Not only the movement of water and the appearance of dry land remind us of the work of YHWH for Israel. There is also the command YHWH gives to Joshua, the successor of Moses, that he is to say to the priests bearing the Ark, “When you come to the bank of the waters of the Jordan, you shall stand still in the Jordan” (Josh.3:8). Here again is an echo of one of the earlier stories. When Moses is confronted by the terrified Israelites, witnessing the onrushing Egyptian chariots while standing on the banks of the roiling Sea of Reeds, he tells them, “Do not be afraid, stand firm (or “still”), and see the deliverance that YHWH will accomplish for you today” (Ex.14:13). Though the Israelites at the Jordan are not faced with an immediate dangerous enemy, they are entering a land already occupied by numerous tribes of unknown people. YHWH has promised to drive all of them out before them, yet the vivid memory of the event at the Sea of Reeds must surely give them pause, and must have provided for the author of Joshua another clear memory of the fear of that event, recapitulated now at the Jordan.

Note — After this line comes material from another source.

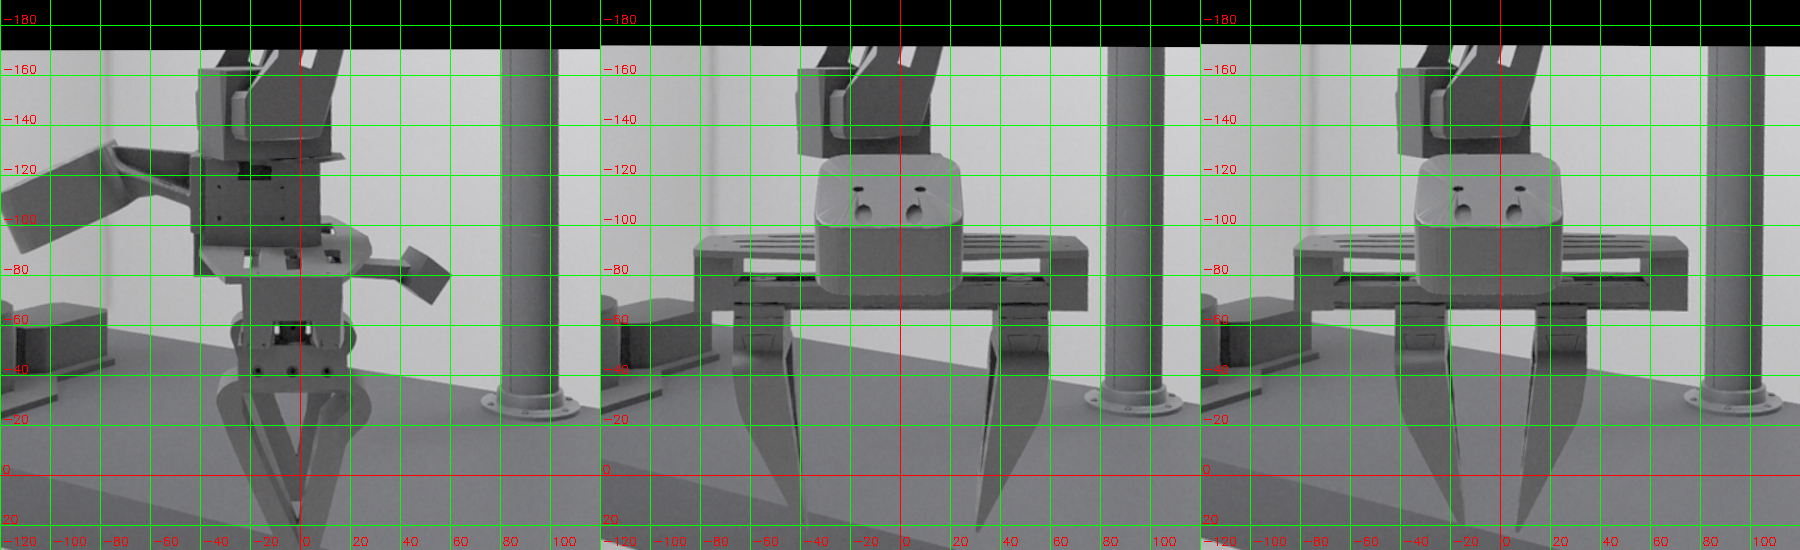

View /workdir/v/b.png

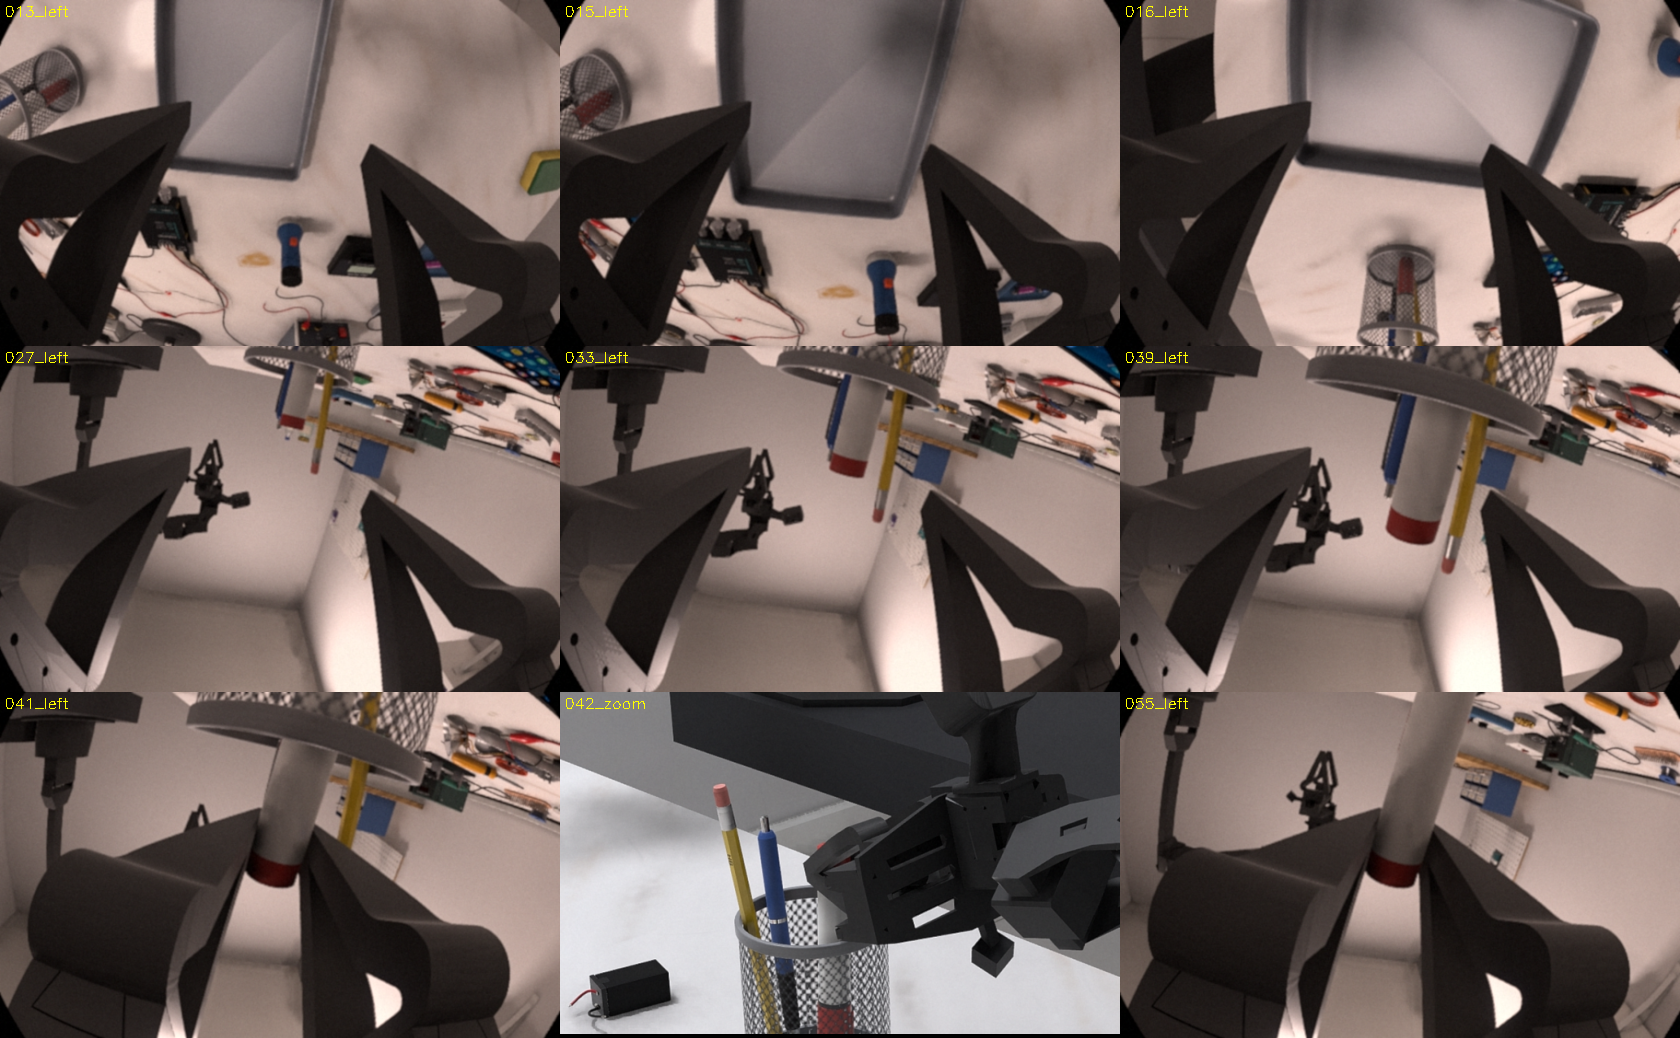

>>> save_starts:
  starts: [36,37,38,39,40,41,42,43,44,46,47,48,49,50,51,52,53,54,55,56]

Hence, this tale at the Jordan River recalls at least two earlier crucial events in the theological history of Israel—the creation of the world and the victory over the Egyptians at the Sea of Reeds, two determinative pieces of divine action that set the tone for the work of God on behalf of the people. When Israel passes over the Jordan, they are to remember those who passed through the waters of the Sea of Reeds, and also to remember the work of the God who made all of this possible at the beginning of the creation of the world. Not only must we recall those of our community who have died, but we also are called to remember those ancient Israelite forebears in the faith who crossed the Jordan and traversed the dry ground of the Sea. And, as in every All Saints event, we must remember the central work of the God who makes all things possible, who creates the world, works on behalf of those who would be in God’s community, and remains with us, even though we “pass through the waters, and walk through the rivers, …for I am YHWH, your God” (Is.43:2-3).